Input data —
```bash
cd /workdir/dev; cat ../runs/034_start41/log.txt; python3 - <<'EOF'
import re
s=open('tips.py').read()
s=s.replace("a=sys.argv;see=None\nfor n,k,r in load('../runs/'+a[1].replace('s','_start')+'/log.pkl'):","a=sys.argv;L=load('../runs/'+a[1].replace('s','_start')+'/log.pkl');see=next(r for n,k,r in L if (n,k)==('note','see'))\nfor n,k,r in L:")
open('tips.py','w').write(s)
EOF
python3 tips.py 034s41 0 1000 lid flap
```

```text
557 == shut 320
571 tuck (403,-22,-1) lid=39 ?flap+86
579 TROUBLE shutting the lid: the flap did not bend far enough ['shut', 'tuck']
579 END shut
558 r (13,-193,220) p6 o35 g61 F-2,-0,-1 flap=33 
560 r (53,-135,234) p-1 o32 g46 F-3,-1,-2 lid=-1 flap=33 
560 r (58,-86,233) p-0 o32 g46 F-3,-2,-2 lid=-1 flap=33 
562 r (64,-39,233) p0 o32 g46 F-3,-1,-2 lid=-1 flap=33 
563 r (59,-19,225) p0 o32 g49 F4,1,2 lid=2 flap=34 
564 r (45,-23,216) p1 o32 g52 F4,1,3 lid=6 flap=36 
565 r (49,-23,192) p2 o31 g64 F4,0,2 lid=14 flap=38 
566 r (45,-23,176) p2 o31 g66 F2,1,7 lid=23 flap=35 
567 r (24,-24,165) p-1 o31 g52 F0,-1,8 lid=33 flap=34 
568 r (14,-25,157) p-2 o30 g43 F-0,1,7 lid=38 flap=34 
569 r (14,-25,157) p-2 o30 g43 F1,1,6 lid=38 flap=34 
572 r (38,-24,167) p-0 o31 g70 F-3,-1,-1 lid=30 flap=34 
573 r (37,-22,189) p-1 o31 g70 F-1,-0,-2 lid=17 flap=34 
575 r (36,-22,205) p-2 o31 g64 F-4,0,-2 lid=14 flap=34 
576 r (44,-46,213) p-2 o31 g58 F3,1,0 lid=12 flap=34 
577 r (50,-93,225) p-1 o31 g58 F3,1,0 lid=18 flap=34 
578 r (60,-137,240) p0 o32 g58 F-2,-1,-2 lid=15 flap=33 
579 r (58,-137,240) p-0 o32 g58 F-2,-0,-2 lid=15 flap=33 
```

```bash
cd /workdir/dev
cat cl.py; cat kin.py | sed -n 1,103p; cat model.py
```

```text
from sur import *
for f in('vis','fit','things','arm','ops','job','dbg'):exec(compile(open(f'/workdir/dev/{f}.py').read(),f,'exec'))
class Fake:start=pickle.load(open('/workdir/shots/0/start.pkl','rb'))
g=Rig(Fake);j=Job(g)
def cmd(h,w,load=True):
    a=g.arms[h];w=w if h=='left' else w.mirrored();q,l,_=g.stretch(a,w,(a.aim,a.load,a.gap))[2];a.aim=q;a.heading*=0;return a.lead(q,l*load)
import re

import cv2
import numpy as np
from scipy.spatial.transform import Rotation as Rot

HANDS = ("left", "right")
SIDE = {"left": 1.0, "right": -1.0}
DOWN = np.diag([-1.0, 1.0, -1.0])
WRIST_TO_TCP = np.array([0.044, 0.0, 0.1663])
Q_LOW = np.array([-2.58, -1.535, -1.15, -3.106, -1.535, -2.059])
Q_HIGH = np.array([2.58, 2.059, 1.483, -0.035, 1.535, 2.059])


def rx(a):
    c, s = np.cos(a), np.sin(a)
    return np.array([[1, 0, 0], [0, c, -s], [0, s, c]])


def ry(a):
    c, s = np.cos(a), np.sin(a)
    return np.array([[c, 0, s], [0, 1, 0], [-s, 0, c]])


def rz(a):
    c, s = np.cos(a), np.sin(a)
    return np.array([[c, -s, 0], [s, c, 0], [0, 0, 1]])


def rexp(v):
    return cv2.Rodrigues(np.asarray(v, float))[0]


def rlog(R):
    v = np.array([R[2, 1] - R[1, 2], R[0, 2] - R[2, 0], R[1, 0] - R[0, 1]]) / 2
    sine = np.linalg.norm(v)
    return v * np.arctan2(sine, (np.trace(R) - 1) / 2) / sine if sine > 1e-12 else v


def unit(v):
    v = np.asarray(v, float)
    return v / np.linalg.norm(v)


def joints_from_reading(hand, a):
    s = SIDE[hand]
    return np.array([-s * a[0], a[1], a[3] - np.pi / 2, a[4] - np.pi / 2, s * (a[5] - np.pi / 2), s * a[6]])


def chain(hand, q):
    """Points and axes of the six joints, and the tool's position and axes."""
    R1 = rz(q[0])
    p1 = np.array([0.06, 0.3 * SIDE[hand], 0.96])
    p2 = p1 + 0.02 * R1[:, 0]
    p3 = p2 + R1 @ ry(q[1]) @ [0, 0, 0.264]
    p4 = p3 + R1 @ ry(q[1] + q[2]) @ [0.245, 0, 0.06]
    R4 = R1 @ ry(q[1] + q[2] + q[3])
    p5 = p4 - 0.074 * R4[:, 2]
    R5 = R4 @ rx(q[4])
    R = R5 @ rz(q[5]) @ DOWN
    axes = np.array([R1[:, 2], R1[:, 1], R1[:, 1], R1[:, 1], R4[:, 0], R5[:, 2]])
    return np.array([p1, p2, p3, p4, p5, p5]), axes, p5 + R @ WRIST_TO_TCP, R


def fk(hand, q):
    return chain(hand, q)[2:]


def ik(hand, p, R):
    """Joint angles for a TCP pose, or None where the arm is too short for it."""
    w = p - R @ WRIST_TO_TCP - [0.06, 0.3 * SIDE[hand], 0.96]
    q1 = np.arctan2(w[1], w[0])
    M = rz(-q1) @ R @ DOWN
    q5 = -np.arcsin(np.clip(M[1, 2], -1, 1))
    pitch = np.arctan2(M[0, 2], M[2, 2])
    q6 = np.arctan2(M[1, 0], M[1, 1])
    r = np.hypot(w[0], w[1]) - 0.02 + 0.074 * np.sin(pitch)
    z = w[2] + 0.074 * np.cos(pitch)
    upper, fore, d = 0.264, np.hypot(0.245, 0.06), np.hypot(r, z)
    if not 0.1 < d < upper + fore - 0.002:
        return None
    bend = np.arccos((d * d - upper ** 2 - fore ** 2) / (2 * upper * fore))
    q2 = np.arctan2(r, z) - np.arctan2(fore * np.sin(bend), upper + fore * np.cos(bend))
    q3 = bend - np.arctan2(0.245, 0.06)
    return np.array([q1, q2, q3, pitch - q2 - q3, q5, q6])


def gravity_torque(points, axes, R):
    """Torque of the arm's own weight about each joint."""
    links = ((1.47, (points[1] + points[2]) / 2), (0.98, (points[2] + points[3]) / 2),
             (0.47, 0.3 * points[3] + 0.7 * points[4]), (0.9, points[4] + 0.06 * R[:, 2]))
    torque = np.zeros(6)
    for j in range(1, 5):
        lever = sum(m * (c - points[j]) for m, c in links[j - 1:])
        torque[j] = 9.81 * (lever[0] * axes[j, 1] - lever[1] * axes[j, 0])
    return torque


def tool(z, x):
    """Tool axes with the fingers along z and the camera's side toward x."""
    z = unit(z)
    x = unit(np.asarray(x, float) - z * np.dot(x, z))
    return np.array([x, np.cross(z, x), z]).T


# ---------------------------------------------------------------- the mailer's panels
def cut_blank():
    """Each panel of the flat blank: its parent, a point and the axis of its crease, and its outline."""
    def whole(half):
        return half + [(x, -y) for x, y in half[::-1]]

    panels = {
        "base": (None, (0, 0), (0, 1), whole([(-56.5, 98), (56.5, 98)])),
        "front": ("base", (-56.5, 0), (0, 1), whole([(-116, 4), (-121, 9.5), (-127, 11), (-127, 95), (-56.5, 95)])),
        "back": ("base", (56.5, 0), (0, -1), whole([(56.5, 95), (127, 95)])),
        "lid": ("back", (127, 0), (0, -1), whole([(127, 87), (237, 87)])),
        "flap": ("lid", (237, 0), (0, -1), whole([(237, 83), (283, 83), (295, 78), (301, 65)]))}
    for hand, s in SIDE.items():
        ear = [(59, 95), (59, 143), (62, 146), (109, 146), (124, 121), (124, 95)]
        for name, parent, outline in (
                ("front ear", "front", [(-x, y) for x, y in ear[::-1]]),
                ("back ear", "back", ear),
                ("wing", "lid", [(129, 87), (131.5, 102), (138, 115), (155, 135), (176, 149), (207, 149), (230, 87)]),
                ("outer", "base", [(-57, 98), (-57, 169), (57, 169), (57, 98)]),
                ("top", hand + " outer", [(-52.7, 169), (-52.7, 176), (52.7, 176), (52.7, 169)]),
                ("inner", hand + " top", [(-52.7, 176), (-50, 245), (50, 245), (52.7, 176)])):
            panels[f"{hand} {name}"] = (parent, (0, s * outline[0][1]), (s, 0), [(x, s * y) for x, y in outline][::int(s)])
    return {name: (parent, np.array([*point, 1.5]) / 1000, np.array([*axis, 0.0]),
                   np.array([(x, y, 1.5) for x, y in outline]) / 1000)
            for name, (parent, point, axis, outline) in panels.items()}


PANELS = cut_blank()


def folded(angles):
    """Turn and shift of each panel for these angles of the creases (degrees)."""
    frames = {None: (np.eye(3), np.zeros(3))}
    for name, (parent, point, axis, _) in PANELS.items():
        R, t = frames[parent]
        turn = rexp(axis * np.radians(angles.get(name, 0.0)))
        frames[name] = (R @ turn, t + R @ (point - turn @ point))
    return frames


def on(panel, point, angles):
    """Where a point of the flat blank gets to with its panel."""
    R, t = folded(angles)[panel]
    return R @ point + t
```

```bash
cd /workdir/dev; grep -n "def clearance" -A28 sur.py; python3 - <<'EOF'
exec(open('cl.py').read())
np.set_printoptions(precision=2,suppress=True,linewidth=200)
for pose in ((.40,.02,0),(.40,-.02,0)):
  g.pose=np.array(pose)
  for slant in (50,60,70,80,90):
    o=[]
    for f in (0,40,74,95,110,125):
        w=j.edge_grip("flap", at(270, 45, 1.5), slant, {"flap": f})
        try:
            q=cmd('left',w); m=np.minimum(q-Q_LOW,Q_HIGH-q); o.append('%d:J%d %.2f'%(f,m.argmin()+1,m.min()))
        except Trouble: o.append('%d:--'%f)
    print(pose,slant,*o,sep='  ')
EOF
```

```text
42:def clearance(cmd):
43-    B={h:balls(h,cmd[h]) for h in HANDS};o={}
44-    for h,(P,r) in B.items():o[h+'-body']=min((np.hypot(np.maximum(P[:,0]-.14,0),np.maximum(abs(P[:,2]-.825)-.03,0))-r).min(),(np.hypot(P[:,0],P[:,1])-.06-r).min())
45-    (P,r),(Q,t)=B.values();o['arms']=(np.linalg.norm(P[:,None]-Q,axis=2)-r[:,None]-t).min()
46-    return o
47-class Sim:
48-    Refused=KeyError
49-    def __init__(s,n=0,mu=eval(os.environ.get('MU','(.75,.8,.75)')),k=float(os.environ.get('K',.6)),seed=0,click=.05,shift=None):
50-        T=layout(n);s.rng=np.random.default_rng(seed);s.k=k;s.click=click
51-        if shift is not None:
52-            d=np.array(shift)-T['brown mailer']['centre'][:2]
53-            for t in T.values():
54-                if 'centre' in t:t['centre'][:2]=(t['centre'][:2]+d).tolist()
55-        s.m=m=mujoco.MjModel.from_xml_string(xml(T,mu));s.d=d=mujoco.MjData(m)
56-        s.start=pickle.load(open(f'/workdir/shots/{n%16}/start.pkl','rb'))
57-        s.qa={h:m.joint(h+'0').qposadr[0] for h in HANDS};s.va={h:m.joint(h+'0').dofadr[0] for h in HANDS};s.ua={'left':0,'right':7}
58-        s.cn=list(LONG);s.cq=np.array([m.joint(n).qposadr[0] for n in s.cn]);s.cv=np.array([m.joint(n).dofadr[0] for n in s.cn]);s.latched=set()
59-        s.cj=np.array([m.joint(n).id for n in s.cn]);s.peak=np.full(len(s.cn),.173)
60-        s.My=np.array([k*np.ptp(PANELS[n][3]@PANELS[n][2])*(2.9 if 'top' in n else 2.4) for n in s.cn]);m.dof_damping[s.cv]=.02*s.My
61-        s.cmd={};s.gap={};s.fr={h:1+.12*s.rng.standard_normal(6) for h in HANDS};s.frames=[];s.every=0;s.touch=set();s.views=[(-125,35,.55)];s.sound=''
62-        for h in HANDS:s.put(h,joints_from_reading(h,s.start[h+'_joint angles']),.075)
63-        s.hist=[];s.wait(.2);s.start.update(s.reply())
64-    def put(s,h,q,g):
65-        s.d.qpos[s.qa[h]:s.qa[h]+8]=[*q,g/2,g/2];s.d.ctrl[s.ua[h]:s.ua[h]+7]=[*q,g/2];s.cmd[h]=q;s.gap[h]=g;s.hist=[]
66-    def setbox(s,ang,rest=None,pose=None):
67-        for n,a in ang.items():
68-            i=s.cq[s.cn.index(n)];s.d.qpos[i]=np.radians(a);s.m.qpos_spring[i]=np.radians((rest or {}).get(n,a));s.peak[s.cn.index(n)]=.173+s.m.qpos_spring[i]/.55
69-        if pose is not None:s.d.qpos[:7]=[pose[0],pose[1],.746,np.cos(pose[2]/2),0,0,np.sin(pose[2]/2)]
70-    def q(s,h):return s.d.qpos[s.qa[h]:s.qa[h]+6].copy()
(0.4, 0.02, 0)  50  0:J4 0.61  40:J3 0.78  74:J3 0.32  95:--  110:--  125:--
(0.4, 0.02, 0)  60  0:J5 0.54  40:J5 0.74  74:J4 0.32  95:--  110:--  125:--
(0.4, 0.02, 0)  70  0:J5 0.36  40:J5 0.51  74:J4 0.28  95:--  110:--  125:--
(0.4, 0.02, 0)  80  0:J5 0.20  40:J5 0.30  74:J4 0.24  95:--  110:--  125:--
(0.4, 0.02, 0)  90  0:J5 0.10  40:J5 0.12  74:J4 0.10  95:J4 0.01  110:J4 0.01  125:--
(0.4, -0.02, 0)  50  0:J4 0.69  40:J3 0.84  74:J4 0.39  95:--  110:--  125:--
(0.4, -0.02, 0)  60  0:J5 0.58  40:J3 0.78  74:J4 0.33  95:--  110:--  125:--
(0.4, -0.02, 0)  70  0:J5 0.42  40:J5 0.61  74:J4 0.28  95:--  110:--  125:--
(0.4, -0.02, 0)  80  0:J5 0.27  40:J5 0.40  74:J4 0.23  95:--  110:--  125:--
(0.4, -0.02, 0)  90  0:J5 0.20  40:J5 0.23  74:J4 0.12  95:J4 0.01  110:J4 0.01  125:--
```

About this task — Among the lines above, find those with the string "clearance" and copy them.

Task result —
cd /workdir/dev; grep -n "def clearance" -A28 sur.py; python3 - <<'EOF'
42:def clearance(cmd):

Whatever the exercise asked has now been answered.